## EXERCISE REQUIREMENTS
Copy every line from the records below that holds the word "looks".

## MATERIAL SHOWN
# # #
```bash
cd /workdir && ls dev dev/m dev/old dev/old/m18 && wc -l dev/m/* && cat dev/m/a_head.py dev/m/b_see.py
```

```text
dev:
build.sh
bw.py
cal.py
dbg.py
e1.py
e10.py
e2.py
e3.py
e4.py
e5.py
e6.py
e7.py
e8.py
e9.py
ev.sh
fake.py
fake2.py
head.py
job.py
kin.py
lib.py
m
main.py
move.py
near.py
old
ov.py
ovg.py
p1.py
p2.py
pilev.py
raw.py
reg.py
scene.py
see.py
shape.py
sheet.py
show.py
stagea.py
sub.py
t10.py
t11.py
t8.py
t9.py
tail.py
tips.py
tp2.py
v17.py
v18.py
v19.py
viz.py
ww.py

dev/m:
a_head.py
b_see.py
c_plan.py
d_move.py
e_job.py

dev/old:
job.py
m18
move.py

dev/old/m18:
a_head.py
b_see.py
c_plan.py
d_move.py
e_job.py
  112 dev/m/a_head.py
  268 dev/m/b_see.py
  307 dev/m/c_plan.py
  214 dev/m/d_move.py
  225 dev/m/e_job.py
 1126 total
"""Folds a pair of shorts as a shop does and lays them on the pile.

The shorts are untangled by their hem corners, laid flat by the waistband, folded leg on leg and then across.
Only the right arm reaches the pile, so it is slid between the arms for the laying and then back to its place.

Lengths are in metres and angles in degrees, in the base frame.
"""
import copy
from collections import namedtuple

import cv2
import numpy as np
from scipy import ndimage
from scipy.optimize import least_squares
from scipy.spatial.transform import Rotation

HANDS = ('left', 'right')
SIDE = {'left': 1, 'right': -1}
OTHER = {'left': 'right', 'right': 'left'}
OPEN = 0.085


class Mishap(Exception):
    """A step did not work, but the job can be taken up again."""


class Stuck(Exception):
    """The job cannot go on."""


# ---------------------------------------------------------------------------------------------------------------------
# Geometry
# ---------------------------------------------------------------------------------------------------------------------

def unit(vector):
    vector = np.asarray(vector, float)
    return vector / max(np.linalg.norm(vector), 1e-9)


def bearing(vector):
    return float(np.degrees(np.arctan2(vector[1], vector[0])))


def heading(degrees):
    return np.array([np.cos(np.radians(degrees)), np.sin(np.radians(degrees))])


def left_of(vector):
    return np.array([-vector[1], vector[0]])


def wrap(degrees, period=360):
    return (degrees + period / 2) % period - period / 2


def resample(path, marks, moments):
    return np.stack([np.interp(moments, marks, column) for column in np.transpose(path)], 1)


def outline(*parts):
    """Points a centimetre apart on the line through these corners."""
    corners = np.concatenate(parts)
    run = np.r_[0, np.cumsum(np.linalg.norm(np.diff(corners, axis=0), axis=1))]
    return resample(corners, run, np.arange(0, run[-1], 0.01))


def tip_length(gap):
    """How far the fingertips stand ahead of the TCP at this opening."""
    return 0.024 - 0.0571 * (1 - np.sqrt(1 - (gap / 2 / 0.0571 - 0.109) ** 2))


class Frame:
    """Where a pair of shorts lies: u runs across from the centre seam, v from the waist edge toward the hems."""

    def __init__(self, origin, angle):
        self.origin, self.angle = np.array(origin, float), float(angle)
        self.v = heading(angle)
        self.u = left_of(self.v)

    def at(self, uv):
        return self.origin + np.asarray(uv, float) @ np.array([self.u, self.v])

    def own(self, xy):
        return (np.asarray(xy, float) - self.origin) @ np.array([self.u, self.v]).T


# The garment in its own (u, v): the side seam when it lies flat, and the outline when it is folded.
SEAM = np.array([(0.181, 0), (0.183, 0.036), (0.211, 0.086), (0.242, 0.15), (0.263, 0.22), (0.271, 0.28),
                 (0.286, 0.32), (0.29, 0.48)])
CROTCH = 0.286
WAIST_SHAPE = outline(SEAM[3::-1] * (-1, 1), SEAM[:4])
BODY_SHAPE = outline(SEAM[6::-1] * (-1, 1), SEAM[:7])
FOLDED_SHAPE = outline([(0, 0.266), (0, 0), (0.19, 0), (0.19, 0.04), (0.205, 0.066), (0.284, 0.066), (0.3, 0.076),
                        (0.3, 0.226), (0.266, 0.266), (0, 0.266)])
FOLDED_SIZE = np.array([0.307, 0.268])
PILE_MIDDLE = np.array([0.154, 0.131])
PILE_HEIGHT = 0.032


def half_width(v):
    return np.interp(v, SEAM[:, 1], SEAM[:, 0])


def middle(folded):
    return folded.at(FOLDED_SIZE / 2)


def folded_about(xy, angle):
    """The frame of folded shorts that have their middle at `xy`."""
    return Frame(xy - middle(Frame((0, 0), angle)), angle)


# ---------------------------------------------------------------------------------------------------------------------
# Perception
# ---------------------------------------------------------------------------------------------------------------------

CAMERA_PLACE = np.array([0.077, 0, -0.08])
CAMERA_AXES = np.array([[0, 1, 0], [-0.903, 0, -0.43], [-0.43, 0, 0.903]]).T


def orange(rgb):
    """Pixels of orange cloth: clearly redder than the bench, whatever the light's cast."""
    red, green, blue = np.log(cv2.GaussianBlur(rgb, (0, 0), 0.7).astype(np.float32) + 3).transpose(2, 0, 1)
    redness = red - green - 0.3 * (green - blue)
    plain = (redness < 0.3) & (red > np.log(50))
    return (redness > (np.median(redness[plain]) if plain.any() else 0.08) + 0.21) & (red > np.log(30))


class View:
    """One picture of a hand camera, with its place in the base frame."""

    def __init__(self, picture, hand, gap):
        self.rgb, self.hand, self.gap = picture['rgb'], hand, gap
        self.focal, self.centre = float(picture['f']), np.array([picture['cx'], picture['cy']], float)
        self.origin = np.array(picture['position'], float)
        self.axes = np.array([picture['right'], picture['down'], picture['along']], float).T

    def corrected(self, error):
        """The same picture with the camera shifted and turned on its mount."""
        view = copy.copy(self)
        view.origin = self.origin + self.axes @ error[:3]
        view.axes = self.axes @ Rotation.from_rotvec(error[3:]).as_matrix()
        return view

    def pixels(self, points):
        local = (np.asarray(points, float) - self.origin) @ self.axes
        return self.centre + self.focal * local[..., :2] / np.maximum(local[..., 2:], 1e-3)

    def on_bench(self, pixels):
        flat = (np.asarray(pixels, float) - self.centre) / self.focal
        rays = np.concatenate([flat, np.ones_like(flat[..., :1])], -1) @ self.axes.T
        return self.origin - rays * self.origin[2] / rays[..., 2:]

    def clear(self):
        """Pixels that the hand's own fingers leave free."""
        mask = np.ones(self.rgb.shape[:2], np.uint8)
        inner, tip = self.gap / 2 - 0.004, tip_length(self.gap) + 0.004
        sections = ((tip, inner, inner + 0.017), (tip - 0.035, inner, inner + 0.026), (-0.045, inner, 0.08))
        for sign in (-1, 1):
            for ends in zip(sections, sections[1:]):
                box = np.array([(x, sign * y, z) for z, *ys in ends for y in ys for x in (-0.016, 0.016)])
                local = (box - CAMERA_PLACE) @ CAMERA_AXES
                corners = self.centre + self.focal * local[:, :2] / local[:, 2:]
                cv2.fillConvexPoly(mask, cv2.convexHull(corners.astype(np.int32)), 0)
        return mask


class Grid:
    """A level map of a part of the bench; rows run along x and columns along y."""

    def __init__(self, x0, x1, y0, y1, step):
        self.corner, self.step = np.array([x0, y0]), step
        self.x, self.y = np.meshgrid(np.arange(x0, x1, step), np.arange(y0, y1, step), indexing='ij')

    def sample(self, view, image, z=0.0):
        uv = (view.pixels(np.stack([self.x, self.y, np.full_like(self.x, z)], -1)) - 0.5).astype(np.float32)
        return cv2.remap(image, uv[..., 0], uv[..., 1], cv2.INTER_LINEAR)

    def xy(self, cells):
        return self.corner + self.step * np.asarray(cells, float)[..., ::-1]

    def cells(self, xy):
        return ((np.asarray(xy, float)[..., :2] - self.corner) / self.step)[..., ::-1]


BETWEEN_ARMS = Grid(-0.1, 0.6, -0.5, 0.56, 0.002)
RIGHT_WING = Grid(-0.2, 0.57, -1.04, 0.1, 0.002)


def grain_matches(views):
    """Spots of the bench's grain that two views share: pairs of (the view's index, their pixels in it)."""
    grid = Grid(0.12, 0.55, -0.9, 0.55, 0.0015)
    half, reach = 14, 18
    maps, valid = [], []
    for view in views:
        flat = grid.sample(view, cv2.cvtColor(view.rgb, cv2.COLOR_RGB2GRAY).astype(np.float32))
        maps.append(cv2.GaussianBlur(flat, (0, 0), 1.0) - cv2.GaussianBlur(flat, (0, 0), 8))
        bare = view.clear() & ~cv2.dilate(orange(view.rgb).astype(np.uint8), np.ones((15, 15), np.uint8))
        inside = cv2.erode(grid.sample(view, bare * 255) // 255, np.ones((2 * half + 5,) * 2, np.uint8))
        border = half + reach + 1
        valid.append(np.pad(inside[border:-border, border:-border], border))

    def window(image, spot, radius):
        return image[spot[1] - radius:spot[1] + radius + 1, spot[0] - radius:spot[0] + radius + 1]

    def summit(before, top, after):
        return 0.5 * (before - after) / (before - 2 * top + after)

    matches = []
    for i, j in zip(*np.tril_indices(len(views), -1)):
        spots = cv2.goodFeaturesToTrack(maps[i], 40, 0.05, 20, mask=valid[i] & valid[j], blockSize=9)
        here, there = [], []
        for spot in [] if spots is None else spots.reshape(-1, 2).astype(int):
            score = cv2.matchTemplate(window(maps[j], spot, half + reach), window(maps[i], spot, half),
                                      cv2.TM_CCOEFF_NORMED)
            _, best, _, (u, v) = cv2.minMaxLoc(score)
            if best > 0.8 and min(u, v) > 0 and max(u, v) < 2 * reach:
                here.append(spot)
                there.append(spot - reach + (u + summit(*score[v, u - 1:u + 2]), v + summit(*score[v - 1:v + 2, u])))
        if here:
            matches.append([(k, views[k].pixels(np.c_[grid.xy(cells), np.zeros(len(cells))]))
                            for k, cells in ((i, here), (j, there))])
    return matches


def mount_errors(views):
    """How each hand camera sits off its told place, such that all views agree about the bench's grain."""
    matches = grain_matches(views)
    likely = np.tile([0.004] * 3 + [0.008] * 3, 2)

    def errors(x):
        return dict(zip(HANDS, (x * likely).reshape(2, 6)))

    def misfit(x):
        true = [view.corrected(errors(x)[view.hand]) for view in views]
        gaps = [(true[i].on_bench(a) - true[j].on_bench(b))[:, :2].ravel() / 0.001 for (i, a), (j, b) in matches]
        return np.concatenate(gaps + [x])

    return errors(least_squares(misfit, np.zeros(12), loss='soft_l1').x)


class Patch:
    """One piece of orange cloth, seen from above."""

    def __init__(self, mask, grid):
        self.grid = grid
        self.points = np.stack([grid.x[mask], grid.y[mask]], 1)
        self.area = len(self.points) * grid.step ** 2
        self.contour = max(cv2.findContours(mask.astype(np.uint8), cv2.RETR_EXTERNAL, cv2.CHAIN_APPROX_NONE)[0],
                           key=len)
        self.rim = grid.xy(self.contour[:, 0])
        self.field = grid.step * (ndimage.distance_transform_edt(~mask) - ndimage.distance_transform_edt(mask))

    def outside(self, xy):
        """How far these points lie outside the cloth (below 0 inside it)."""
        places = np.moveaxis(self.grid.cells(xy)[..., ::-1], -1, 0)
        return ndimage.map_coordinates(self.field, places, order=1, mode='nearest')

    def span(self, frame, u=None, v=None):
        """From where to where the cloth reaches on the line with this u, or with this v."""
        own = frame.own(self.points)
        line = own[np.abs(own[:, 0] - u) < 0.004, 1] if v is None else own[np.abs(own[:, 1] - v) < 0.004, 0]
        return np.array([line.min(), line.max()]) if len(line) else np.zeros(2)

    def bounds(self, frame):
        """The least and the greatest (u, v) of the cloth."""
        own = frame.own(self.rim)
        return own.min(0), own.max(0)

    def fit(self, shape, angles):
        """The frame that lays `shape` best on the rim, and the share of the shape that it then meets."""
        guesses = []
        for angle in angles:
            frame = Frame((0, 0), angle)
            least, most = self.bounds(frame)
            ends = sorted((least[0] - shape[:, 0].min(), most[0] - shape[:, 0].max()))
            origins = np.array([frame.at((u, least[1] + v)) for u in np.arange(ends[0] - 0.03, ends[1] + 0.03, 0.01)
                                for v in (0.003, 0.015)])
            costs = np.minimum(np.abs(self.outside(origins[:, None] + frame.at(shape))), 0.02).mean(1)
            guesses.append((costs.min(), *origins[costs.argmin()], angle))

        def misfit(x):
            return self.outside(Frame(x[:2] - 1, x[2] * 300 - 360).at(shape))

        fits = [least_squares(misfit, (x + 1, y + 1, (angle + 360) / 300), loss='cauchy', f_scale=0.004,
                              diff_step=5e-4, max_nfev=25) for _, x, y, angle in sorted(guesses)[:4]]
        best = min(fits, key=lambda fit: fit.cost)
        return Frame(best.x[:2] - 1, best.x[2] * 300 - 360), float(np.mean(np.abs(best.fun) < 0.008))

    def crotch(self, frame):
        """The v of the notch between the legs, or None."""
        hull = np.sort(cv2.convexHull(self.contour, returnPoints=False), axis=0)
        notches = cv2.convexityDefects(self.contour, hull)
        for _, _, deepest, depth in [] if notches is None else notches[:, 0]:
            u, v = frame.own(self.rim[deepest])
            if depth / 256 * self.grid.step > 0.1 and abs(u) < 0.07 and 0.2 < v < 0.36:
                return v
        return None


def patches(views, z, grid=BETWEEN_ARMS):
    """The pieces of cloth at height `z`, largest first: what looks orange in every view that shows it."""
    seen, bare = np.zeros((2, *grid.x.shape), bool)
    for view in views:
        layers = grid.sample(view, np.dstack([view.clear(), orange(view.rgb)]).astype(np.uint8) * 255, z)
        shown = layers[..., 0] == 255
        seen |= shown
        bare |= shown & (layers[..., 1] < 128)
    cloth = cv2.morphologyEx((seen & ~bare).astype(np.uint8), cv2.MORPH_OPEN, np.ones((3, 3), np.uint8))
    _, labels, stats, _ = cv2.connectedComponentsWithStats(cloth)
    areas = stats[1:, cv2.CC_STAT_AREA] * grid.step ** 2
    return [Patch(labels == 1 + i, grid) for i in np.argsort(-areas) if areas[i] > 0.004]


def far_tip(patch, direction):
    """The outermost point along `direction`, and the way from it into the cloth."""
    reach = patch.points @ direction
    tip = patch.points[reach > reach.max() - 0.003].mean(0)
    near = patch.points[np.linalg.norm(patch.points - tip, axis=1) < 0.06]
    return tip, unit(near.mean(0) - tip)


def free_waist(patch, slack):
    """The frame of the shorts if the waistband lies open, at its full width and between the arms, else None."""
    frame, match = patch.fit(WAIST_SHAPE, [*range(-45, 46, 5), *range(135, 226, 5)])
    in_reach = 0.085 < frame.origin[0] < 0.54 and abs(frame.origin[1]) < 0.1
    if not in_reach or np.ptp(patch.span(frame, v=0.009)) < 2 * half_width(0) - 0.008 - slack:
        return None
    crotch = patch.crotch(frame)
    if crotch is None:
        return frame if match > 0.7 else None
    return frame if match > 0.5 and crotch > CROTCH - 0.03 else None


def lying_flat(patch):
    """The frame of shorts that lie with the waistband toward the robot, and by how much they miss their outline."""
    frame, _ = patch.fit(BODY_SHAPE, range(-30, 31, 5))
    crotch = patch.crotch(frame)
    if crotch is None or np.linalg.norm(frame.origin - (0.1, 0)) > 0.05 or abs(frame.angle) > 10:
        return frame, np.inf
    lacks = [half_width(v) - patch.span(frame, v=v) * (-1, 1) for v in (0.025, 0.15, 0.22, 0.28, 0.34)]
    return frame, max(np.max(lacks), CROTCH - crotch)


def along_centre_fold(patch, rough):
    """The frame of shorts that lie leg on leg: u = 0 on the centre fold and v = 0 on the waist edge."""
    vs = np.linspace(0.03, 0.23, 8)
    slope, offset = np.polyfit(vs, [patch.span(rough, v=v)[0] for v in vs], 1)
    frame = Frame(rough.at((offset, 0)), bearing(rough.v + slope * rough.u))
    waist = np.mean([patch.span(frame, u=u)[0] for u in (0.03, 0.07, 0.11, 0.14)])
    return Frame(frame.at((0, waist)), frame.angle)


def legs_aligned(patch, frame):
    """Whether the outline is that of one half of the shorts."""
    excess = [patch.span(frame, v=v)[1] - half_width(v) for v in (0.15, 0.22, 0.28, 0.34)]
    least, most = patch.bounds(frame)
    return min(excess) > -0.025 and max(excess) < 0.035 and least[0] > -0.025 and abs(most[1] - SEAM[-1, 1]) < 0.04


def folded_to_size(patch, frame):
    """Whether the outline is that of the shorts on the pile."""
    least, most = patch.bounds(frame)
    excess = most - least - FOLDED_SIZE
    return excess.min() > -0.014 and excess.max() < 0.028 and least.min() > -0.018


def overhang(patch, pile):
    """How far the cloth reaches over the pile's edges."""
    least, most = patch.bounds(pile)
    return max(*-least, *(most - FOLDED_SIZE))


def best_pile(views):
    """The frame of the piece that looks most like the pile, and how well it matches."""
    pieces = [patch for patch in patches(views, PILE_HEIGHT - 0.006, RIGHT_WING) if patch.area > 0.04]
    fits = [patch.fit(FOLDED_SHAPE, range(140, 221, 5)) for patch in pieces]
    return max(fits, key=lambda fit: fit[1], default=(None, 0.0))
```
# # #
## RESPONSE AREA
    """The pieces of cloth at height `z`, largest first: what looks orange in every view that shows it."""
    """The frame of the piece that looks most like the pile, and how well it matches."""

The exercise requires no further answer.